Dia 13 de março de 2016, domingo, no final da missa, o padre pediu orações pelo sucesso dos manifestantes daquele domingo, segundo ele, “foram às ruas para combater a corrupção”.
Infelizmente não foi a corrupção que moveu esses manifestantes, mas um golpe para afastar do cenário nacional o Partido dos Trabalhadores, o único que até hoje combateu efetivamente a corrupção em nosso país.
Para provar que a corrupção era galopante antes dos dois governos do PT, não precisa ir longe. É só adentrar a História e a pré-história do nosso município nesta BR-174.

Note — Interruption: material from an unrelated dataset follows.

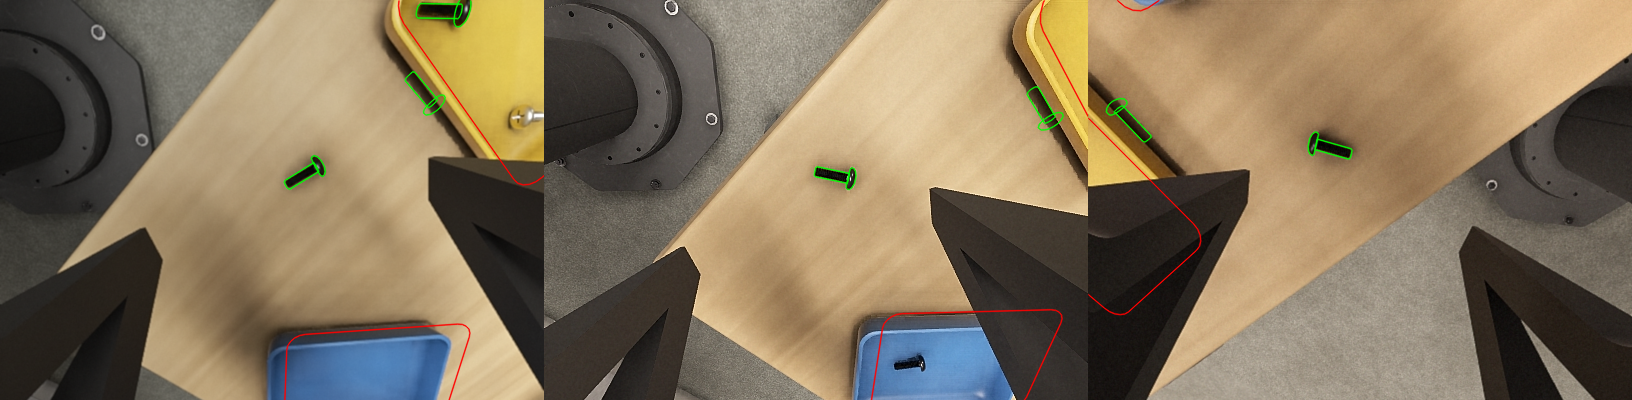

A construção da BR-174, durante o governo da ditadura militar, originou o município de Presidente Figueiredo e também a paróquia dos Santos Mártires e Nossa Senhora Aparecida, assim denominada pelo bispo D. Jorge Marskell, em memória ao genocídio dos índios Waimiri-Atroari, cometido pelo governo durante a construção da rodovia. Nem haviam matado todos os índios, quando o mesmo governo ditatorial entregou grande parte do território indígena, de graça, à famílias ricas de São Paulo. Elas ainda receberam incentivos fiscais (liberação de impostos) para os aplicarem na “sesmaria” de 3.000 hectares cada que haviam recebido. E os governos da época sabiam que esse dinheiro nunca chegou ao seu destino, mas foi roubado dos cofres públicos. Nem 5% deles sequer visitou seu lote.
Não foi corrupção?
A rodovia originou a construção da hidrelétrica de Balbina, que também se instalou no território desses índios. Sua construção foi iniciada em 1979 para ser concluída em 1982. Entretanto, foi concluída apenas em 1989 para que os donos das construtoras pudessem se apropriar de mais dinheiro público.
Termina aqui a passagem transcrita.